Когда Фейсал ушел, я обратился к Алленби с последней (а также, я думаю, и первой) личной просьбой — отпустить меня. Некоторое время он не хотел этого; но я убеждал, напоминая ему об обещании, данном год назад, и указывая, насколько проще пойдут новые порядки, если прекратится мое давление на народ. Наконец он согласился; и вдруг сразу же я почувствовал, как мне этого жаль.
Дамаск не казался ножнами для моего меча, когда я высадился в Аравии; но его взятие раскрыло, что мои главные побуждения к действию были истощены. Самым сильным мотивом все это время был личный, не упомянутый здесь, но стоявший передо мной, наверное, каждый час, все эти два года. Текущие мучения и радости могли выступать, как башни, на фоне моих будней, но, прозрачный, как воздух, этот скрытый мотив менялся, превратившись в стойкий элемент жизни, почти до конца. Он отмер, прежде чем мы достигли Дамаска.
Следующим по силе было пугническое[131] желание выиграть войну, соединенное с пониманием того, что без помощи арабов Англия не сможет оплатить цену завоевания турецкого сектора. Когда Дамаск пал, война на Востоке — вероятно, вся война — подошла к концу.
Далее, мной двигало любопытство. Прочитав в детстве «Super flumina Babylonis»[132], я хотел почувствовать себя в узловом пункте национального движения. Мы взяли Дамаск, и я устрашился. Еще немного времени после трех дней деспотизма, и корень авторитета был бы во мне подрезан.

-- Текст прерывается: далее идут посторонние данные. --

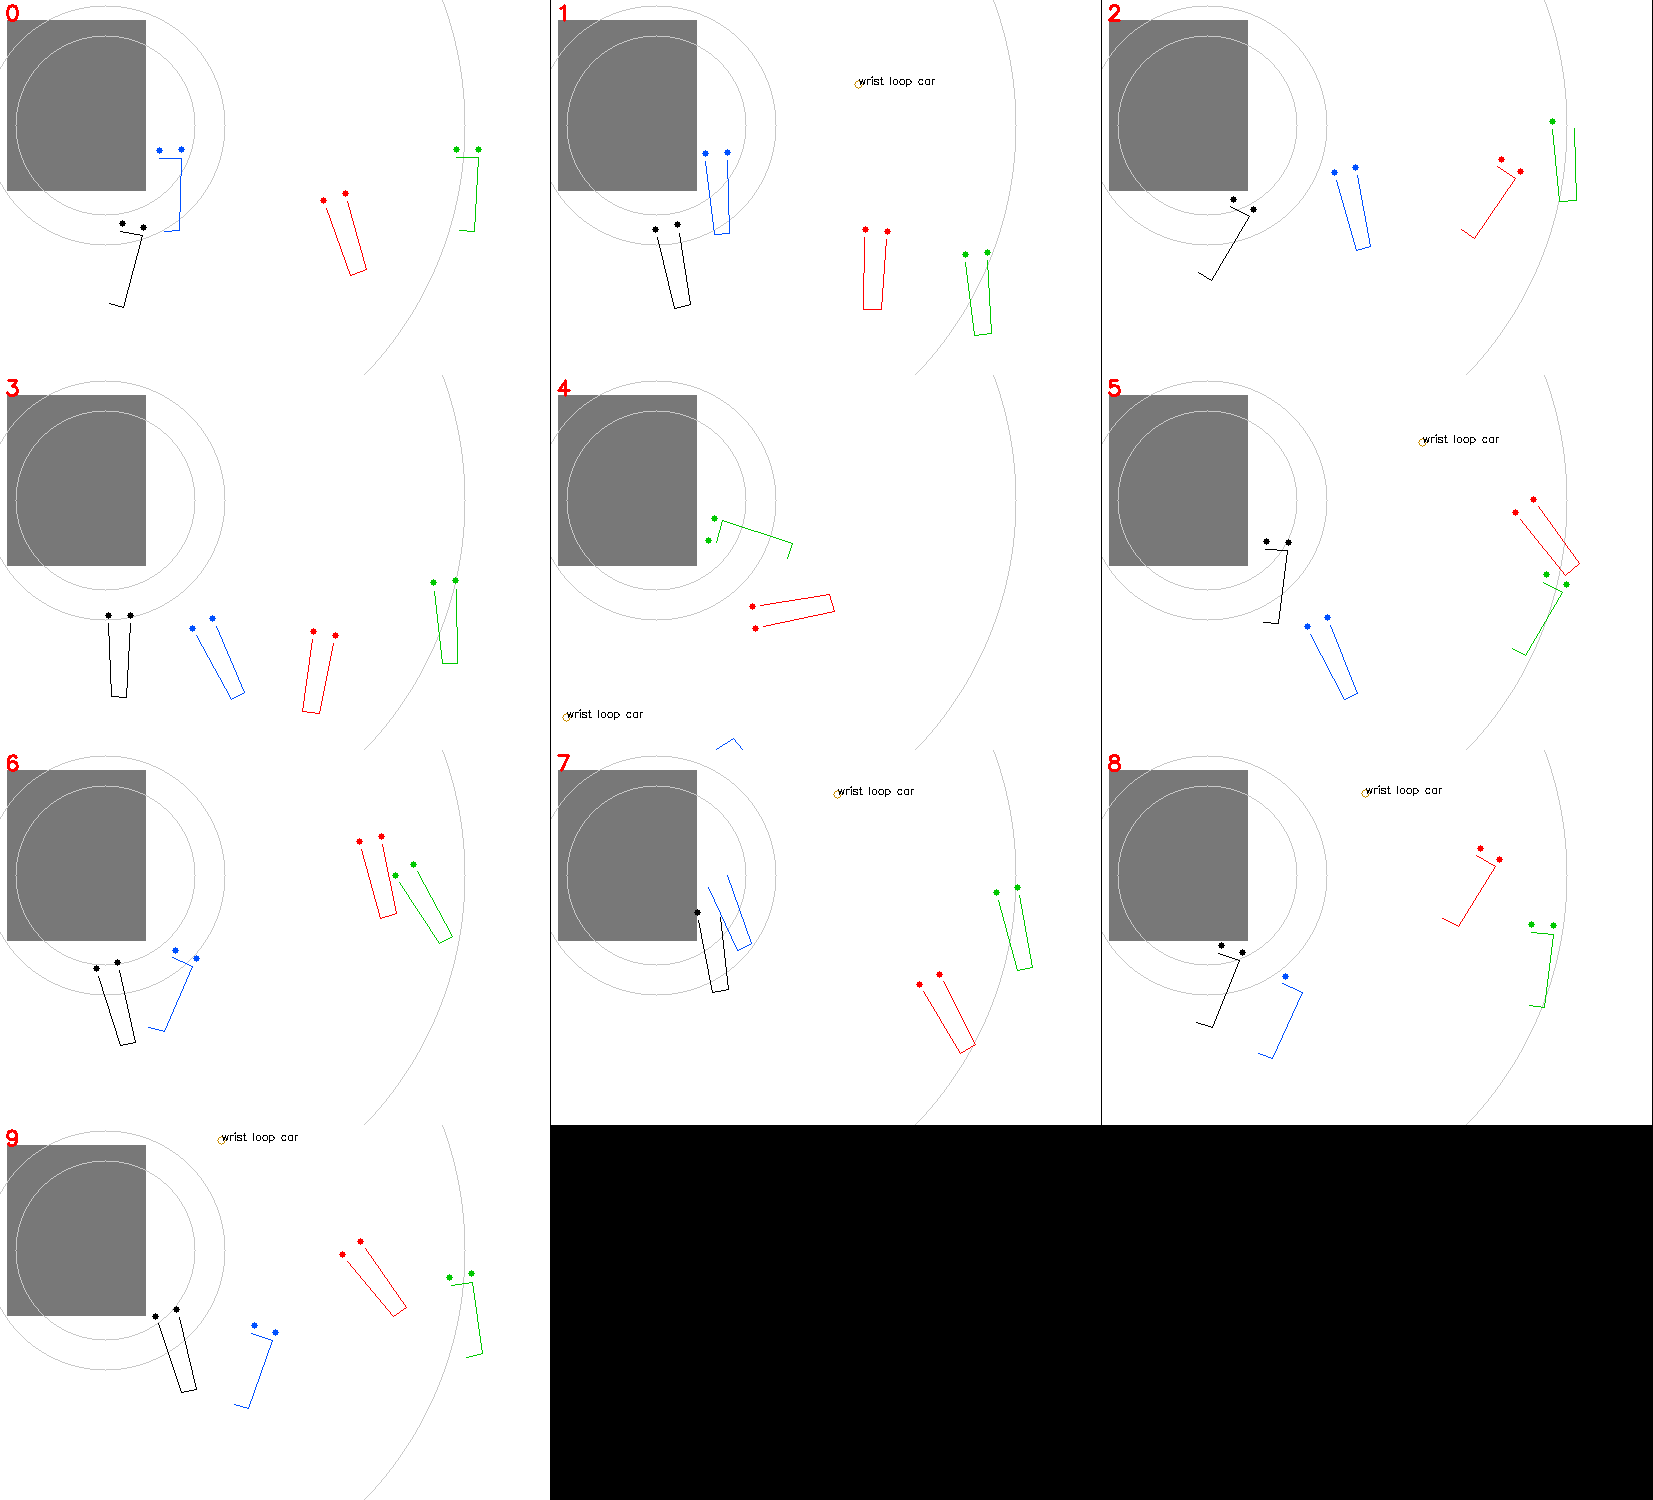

Оставались еще исторические амбиции, сами по себе несущественные как мотив. Я мечтал в городской школе Оксфорда втиснуть в форму, пока я жив, новую Азию, которую время неизбежно поставит перед нами. Мекка была дорогой в Дамаск; Дамаск — в Анатолию; затем — в Багдад; а дальше был Йемен. Это кажется фантазиями, до такой степени, что можно назвать мое начинание незначительным.